Compétences contemporaines… Et si tout avait changé?

Lundi 9 mars 2020

Les compétences d’hier ne sont pas celle d’aujourd’hui, tout comme les compétences d’aujourd’hui ne sont pas celles de demain. Les savoir-faire évoluent, les compétences ne sont plus les mêmes. Dès lors, pourquoi l’ancrage dans les savoirs académiques reste toujours de mise dans une société où la technologie influence de plus en plus les compétences techniques et les métiers?

Les changements économiques, sociaux, politiques et mondiaux influencent les métiers et les compétences à acquérir. Dans ce système, l’école, les universités (Hautes Écoles comprises) et tout autre programme d’apprentissage, doivent intégrer les besoins de notre époque. En tant que préparateurs à la vie active; ils remplissent une mission fondamentale auprès des jeunes: les pousser à développer des capacités et compétences leur permettant de choisir une voie professionnelle épanouissante et qui réponde, dans la mesure du possible, aux demandes du secteur de l’emploi. Or, l’écart entre les compétences acquises par les jeunes à l’école et celles dont ils ont besoin sur le terrain de l’emploi se creuse de manière dramatique.

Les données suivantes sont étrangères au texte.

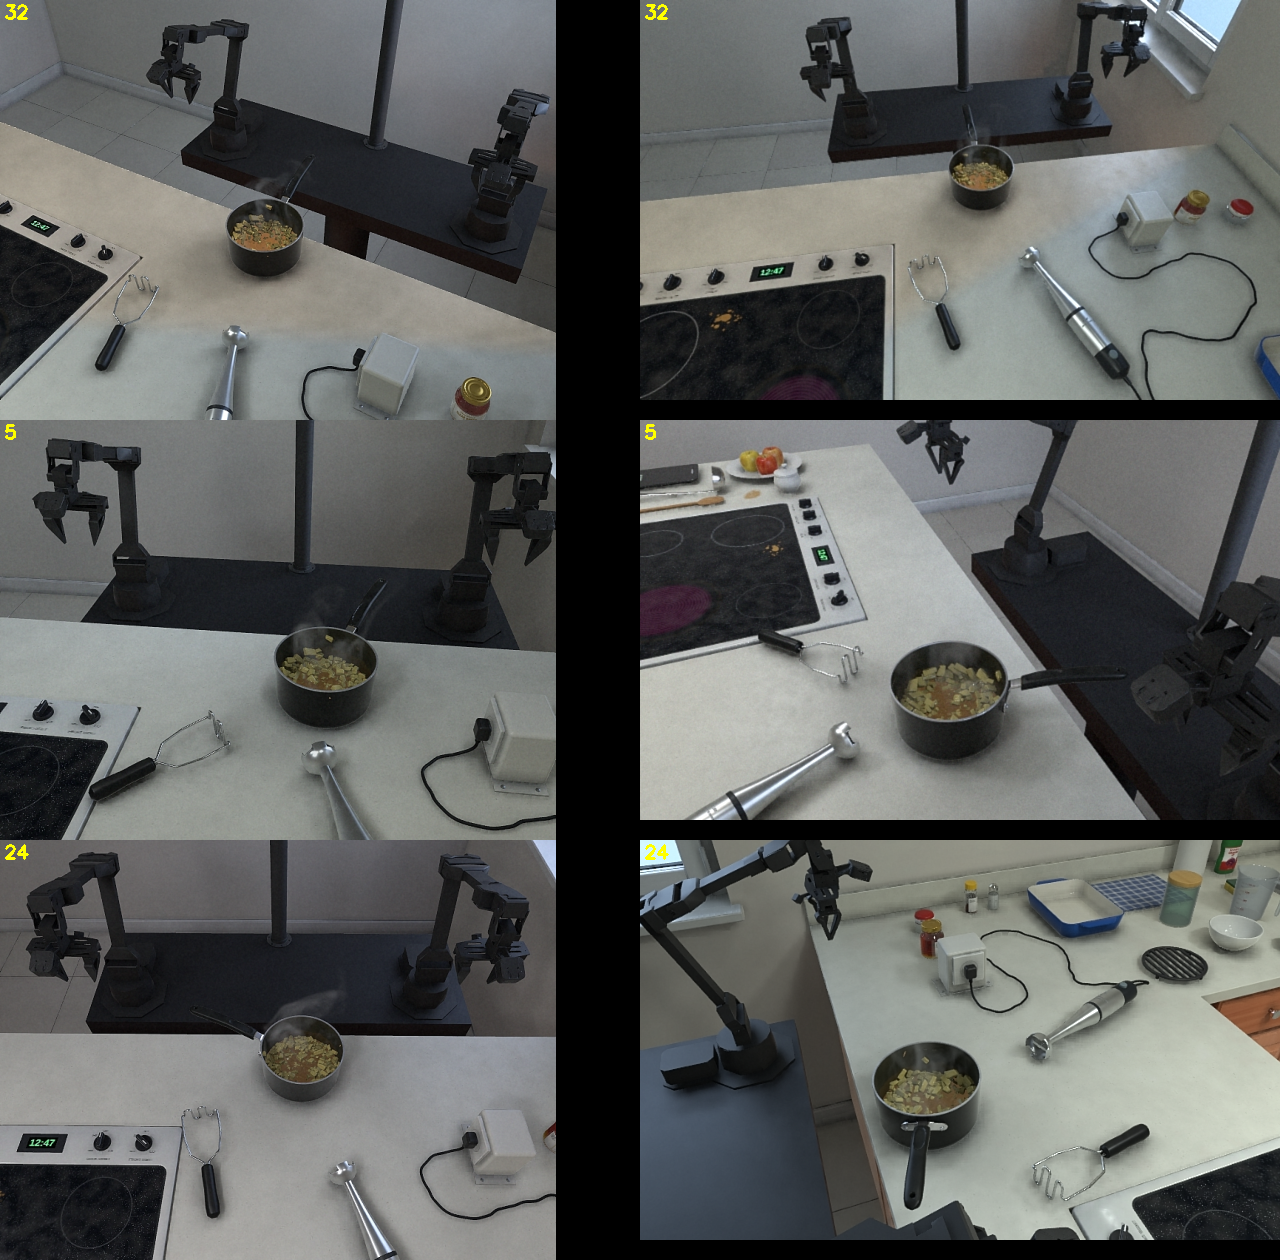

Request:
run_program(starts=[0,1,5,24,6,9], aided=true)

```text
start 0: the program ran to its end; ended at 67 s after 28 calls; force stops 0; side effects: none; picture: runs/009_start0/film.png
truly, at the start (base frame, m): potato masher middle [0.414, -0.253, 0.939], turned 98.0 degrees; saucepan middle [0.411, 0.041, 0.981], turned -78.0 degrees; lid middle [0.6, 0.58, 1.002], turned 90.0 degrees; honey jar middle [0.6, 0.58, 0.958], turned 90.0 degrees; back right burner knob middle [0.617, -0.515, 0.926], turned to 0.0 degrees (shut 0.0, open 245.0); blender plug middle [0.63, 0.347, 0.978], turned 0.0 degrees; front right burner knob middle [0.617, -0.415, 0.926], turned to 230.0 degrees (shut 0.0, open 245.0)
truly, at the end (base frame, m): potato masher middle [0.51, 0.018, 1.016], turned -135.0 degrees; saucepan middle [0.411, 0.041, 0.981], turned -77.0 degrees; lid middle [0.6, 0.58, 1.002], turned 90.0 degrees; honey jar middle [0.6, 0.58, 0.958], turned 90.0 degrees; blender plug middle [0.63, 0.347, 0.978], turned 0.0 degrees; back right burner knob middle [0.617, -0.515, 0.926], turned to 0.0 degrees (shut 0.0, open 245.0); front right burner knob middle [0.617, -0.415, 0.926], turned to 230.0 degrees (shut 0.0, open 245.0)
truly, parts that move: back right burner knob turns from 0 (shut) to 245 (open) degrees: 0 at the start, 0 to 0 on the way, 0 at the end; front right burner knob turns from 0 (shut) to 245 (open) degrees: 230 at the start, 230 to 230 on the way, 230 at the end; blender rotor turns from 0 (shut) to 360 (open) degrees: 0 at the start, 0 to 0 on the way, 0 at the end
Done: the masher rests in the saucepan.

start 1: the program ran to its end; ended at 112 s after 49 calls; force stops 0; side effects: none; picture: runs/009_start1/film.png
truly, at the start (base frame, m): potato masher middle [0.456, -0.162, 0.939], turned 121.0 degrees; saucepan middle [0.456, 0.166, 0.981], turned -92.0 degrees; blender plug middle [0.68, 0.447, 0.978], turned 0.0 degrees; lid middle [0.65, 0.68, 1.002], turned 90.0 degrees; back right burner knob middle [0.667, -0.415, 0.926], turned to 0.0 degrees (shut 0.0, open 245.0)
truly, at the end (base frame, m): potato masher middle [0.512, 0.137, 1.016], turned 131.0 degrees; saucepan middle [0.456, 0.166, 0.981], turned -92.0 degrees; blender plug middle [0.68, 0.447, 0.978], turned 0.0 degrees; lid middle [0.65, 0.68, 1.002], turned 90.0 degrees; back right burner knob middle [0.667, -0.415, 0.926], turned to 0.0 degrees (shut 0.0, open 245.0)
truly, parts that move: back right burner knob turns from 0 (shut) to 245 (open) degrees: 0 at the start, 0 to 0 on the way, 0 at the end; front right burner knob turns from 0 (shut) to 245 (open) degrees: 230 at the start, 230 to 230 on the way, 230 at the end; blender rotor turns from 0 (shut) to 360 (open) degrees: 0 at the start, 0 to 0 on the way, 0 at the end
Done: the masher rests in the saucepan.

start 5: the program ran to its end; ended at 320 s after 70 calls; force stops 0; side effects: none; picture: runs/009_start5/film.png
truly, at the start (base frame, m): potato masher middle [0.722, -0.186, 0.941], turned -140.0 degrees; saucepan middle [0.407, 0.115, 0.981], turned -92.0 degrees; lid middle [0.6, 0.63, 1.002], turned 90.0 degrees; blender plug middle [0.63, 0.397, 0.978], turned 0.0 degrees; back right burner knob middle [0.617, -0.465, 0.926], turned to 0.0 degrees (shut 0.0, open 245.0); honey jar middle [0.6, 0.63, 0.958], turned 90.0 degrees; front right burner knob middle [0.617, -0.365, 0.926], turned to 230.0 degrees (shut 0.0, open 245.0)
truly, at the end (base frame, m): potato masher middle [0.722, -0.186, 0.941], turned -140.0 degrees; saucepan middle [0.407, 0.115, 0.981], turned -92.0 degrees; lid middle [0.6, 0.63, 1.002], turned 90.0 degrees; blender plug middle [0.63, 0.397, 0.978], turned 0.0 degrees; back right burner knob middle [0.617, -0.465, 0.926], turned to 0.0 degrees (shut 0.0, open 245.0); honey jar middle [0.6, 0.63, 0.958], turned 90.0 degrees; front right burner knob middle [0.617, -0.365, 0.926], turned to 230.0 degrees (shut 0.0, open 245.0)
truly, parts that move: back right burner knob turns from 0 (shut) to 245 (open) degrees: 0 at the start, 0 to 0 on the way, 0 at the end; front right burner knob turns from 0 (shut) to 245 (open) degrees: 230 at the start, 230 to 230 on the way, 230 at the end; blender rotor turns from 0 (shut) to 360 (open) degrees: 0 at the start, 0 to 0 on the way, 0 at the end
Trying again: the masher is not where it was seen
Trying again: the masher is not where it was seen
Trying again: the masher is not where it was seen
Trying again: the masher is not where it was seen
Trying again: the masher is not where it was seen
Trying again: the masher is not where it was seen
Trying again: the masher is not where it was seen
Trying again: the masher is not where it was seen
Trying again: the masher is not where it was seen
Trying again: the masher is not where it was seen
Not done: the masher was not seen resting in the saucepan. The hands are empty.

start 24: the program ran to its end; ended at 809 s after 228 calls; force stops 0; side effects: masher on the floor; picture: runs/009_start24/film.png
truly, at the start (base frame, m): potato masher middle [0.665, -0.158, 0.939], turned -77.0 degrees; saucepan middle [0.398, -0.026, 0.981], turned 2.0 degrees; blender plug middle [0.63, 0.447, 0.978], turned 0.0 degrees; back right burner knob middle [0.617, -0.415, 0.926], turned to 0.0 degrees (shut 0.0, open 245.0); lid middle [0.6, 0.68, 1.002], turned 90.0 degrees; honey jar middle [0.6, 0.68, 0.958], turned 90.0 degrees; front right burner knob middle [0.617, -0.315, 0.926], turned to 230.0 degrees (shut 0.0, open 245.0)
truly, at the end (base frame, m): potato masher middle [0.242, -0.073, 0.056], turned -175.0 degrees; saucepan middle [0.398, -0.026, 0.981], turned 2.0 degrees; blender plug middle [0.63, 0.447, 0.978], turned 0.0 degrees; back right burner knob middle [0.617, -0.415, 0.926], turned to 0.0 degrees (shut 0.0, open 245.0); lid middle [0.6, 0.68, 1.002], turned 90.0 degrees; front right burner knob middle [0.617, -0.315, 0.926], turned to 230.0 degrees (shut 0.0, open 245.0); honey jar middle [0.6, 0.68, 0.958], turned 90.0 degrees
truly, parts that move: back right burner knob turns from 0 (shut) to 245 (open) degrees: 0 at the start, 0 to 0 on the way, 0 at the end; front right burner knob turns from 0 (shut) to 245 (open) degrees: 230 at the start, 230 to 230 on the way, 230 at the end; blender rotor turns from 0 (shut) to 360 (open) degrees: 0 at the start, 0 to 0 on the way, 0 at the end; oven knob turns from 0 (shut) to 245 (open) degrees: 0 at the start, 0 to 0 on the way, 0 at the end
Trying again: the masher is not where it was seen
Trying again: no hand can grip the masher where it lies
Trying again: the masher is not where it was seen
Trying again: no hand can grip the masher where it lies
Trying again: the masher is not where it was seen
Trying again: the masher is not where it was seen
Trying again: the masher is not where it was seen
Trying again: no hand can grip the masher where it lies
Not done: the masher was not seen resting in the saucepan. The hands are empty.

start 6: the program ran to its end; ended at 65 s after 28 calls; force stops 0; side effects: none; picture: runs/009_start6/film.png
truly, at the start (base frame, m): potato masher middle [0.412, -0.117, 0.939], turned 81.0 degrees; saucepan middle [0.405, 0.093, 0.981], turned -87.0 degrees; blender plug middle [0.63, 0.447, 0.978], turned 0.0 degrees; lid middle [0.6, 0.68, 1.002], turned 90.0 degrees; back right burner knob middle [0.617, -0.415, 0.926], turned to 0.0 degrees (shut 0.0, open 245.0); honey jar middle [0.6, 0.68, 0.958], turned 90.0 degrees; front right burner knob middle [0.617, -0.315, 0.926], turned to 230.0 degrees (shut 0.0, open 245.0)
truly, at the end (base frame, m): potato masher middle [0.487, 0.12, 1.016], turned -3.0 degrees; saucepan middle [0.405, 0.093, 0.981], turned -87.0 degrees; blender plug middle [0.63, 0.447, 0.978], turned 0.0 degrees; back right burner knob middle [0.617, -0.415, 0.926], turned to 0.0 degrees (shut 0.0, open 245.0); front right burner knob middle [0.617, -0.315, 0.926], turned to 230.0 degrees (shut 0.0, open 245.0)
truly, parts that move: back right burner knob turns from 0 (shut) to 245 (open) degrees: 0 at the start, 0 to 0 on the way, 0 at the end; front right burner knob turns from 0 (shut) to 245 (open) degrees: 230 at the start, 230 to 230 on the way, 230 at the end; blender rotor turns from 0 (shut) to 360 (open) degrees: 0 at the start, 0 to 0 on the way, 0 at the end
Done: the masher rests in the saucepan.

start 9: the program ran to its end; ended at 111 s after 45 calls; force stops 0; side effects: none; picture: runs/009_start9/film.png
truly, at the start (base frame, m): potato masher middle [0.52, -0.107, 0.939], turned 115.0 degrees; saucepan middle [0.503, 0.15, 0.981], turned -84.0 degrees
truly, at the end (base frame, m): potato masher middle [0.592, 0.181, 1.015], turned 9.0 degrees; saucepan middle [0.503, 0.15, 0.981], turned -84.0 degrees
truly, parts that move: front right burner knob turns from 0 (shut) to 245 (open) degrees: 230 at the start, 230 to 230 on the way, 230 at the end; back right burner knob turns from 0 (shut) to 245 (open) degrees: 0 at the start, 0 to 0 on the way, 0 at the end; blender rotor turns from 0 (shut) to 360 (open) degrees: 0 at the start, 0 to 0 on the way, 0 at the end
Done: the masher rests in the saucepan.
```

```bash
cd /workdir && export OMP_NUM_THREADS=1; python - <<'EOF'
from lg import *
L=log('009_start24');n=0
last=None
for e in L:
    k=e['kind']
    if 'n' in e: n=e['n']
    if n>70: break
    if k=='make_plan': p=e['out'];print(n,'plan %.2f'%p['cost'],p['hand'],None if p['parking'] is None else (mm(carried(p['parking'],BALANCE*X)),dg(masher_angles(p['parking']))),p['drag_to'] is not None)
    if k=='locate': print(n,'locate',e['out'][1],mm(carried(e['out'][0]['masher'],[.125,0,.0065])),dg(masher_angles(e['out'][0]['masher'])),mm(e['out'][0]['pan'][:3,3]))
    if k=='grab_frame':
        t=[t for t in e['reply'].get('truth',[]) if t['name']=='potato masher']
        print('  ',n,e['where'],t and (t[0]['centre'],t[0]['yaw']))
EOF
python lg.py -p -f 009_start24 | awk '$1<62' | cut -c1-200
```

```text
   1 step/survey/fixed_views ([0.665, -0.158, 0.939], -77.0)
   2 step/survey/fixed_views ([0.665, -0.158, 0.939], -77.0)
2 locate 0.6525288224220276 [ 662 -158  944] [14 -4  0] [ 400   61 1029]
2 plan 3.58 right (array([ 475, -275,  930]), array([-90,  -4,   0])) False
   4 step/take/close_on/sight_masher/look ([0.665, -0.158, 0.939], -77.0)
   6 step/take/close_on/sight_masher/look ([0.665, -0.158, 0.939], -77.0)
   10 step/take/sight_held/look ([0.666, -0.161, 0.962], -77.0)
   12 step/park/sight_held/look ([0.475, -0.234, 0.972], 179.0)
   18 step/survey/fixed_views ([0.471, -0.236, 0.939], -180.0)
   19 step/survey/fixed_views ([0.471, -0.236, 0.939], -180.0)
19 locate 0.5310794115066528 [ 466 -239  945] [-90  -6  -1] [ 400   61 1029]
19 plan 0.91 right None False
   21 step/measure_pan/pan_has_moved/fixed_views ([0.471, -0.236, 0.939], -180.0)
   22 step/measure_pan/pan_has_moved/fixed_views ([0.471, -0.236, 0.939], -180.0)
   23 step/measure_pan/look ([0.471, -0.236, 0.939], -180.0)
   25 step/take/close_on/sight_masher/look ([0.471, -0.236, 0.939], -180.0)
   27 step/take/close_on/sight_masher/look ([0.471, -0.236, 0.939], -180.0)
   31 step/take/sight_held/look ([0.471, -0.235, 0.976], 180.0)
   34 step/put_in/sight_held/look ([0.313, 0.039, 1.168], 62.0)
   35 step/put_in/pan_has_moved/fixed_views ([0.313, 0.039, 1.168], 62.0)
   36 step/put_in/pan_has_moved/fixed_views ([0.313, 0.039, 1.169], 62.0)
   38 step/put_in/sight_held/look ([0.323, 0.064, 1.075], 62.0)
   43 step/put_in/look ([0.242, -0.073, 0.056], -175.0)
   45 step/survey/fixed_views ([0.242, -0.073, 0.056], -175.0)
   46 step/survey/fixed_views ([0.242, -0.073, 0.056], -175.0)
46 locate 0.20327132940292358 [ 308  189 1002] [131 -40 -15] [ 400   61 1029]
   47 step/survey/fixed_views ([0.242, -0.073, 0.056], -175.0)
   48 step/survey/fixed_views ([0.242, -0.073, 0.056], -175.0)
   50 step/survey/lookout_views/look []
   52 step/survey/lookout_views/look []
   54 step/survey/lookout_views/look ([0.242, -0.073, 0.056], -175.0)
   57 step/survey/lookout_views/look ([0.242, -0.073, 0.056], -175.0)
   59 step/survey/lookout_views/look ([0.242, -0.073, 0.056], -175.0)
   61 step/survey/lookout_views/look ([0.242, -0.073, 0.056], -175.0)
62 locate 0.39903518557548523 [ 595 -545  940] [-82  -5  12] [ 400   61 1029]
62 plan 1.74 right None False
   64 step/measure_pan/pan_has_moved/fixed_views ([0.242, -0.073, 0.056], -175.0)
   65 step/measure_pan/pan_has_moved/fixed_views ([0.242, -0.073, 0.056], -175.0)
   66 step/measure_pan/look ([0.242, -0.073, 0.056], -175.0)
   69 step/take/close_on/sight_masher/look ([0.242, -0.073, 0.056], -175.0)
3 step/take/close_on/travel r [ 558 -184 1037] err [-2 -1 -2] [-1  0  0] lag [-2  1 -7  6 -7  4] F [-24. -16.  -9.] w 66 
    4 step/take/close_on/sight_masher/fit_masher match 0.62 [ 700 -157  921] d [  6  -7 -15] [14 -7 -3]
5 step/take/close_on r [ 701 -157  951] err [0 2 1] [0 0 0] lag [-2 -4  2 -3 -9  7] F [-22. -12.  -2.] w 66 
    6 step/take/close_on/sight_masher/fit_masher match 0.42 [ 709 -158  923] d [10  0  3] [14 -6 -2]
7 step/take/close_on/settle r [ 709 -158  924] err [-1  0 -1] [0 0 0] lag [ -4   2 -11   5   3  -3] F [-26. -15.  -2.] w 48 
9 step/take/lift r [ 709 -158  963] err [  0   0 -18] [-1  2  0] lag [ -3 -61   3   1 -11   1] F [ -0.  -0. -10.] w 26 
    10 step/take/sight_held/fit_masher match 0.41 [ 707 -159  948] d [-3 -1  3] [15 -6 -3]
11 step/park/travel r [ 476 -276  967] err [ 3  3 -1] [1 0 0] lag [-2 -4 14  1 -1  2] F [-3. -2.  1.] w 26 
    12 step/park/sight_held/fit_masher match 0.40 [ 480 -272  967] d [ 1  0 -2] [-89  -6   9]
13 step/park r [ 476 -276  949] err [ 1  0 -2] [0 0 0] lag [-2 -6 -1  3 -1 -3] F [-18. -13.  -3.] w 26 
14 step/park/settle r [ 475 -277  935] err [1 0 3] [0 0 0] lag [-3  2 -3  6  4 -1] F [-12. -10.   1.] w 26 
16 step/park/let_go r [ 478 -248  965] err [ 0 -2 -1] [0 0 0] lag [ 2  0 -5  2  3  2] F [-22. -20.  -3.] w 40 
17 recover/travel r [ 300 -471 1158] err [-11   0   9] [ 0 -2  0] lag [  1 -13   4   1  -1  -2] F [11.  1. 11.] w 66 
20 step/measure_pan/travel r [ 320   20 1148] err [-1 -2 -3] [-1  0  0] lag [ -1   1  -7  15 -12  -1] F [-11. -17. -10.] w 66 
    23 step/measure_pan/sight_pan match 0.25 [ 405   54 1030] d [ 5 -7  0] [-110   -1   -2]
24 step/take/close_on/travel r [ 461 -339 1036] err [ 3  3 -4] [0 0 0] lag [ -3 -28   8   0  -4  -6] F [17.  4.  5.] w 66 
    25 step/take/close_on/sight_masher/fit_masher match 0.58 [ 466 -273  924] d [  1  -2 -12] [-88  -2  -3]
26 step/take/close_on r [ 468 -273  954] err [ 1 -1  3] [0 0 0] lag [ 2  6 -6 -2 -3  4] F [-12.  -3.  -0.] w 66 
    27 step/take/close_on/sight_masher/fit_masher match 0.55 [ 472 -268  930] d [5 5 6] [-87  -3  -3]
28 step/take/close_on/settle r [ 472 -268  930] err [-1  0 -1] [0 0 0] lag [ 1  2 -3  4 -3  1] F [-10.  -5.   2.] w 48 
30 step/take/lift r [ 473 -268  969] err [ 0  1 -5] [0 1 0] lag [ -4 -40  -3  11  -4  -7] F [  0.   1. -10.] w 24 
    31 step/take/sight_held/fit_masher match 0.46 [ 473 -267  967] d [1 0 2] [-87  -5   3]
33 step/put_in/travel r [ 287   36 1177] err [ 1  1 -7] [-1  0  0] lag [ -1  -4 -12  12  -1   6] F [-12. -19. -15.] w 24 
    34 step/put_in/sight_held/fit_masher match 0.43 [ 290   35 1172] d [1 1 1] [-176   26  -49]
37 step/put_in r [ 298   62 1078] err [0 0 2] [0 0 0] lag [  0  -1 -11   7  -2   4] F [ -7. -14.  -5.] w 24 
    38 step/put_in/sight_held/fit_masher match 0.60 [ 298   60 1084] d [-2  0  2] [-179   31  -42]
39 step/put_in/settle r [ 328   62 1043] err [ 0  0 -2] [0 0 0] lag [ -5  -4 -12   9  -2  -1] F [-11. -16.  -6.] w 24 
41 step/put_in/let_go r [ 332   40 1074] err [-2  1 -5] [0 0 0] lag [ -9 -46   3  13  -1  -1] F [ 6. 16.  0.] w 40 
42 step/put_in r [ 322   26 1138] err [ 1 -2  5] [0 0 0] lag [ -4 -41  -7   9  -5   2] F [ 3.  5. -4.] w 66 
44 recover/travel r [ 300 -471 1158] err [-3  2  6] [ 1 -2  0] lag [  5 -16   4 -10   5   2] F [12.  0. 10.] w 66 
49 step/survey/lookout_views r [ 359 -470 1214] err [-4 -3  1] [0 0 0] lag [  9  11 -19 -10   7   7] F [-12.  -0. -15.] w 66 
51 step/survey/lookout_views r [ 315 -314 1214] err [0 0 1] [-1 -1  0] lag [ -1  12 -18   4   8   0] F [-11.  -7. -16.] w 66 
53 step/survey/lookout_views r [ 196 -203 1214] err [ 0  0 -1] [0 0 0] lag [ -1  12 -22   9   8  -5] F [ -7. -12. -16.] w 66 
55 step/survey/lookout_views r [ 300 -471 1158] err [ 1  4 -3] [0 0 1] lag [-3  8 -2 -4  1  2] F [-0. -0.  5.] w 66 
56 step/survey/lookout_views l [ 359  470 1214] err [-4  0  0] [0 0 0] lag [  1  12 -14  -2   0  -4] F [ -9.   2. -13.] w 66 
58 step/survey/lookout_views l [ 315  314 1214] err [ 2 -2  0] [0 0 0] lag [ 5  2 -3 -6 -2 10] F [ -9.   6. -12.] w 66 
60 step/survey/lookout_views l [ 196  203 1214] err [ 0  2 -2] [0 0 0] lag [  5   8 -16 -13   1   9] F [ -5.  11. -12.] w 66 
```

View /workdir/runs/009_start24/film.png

Selon le rapport du Forum économique mondial New Vision for Education de 2016[1], «l’apprentissage traditionnel ne permet plus aux élèves d’acquérir les connaissances dont ils ont besoin pour s’épanouir professionnellement et de réussir dans l’économie numérique en constante évolution.»[2] Dès lors, les diplômes ne suffisent plus aux jeunes pour avoir un travail satisfaisant! Par ailleurs, même si les connaissances académiques restent toujours de mises dans la recherche d’emploi, les recruteurs observent et scrutent plus que jamais la personnalité et les capacités d’innovation des postulant·e·s. Avoir un diplôme universitaire n’est donc plus le sésame de la réussite professionnelle. Où est-ce que le bât blesse? Comment en est-on arrivé là?

Un modèle scolaire désuet

L’école contemporaine est ancrée dans une vision des savoirs et des besoins sociaux élaborée à la fin du XIXe siècle et qui se base sur un système pyramidal favorisant la réussite individuelle et la compétition entre élèves. Comme le souligne François Taddéi[3], le modèle scolaire classique tend à privilégier le travail individuel au collectif, «réussir, ça n’est pas seulement apprendre des choses ou surmonter des difficultés, c’est être classé parmi les premiers, car c’est ainsi qu’on accède aux écoles d’élite»[4]. Ce modèle compétitif est aujourd’hui obsolète et de moins en moins en adéquation avec le monde du travail pour deux raisons. Tout d’abord il ne permet pas de mettre en perspective les divers talents et intelligences multiples des élèves. Ensuite, il ne répond plus aux demandes du secteur de l’emploi.

Un monde en mutation

L’avenir semble incertain et imprévisible… Dans le rapport «Le futur de l’éducation et des compétences, Le monde de l’emploi de demain»[5], Andreas Schleicher, de la Direction de l’éducation et des compétences de l’OCDE, alerte: dans un avenir proche, l’homme devra faire face à diverses crises qui mettront à mal les modèles individualistes de l’éducation et de l’emploi. On peut anticiper trois grands types de défis futurs pour l’humain: - environnemental: face à la pression environne mentale (réchauffement climatique, épuisement des ressources naturelles), nous devrons évoluer vers une démarche de production plus durable et éco-responsable tant pour les entreprises que pour les particuliers. Le durable va impacter directement la mobilité, l’alimentation, la santé, le logement et l’emploi. Face à cette urgence climatique, la dualisation de la société sera plus nette: soit plus individualisée soit plus responsable; - économique: à l’avenir, les crises financières et l’implémentation croissante du numérique et de l’intelligence artificielle vont fortement impacter le secteur de l’emploi. L’augmentation du prix des ressources sera conjointe à une diminution des ressources et donc une augmentation de la concurrence. La production de proximité sera également de mise dans une démarche éco-responsable; - social: face à l’évolution mondiale, la croissance démographique et les effets du dérèglement climatique, nous devrons nous attendre à vivre des grandes vagues de migration, un accroissement de la population, une augmentation des inégalités, des conflits, guerres, etc. Ces défis vont mettre à mal les emplois et les statuts des individus au sein de la collectivité. L’individu devra faire face à des parcours diversifiés auxquels il devra s’adapter. Lors de ces crises, l’inventivité et la résilience de l’homme seront fortement sollicitées. Toujours selon l’OCDE, «Pour tracer leur chemin au milieu de tant d’incertitudes, les élèves devront faire preuve de curiosité, d’imagination, de résilience et d’autodiscipline; ils devront respecter et évaluer les idées, les points de vue et les valeurs d’autres personnes, et ils devront surmonter l’échec et le rejet et affronter l’adversité.»[6]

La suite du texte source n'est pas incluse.